Given those data capabilities on the SSP side, how is Criteo leaning into the sell-side curation trend?

Data is an invaluable asset to most retailers, but because selling it is not their primary business, they can be deliberate about doing so in the appropriate way. In the past, the curation conversation was “Give me your data.” That’s not how the world works anymore, with all this data regulation. You have to be incredibly careful with what you’re doing with that data and who you surface it to.

Are non-endemic advertisers getting into retail media?

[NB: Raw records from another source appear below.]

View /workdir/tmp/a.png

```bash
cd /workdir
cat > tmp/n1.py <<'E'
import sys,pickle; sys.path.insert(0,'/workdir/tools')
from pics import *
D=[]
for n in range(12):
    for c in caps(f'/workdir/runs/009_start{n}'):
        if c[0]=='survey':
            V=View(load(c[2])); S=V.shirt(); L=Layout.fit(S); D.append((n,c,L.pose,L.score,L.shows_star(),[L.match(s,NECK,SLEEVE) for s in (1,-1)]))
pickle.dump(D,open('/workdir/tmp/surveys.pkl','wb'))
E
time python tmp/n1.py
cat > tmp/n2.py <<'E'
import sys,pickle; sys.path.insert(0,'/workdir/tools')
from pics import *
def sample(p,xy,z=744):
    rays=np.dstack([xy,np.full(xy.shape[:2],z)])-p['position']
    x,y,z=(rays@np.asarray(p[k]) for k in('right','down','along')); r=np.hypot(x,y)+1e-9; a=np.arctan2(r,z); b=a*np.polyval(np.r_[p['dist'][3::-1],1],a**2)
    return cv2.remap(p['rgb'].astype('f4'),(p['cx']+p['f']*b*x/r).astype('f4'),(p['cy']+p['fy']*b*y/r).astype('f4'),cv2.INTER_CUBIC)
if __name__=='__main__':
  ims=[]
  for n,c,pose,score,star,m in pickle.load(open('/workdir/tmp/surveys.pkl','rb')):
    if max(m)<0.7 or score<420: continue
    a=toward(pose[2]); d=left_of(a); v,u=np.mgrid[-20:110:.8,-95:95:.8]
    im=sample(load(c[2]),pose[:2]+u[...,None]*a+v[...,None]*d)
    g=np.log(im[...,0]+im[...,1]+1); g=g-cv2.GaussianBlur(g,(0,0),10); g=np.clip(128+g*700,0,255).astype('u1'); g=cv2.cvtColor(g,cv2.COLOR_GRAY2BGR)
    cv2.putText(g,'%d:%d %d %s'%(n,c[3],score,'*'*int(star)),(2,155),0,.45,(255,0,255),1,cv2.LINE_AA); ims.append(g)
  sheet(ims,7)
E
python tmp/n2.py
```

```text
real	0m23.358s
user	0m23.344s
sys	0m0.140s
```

Different verticals are beginning to think about retail media opportunities and the value of their data assets. Uber, Deliveroo, Grab, those [rideshare and delivery apps] are in there already. Quick-serve restaurants could also have relevant data because of their proximity to retailers.

On the other side, most retailers don’t want to disrupt the consumer experience. So, for non-endemics, you can’t have anything intrusive on the page. But placing those ads post-checkout could be appropriate. Or you can monetize that data asset off-site.

What are Criteo’s priorities for off-site media extension through channels like CTV and digital-out-of-home (DOOH)?

We link to transactions. So, while the rest of the world may look at audiences, we look at SKUs and products first, and then that links to an audience.

Our off-site capabilities tie directly back to our on-site capabilities. Brands can surface data in our SSP. A lot of retailers still have a scale problem because of how big their data is, and buyers are still figuring out use cases for that data.

The most obvious use case for us is, if someone was looking at a product and they left, how do we bring them back? But everybody understands the value of commerce media data, and that’s why you see connected TV and others looking to the space for a scalable attribution model. We’re on a journey to get there.

This interview has been edited and condensed.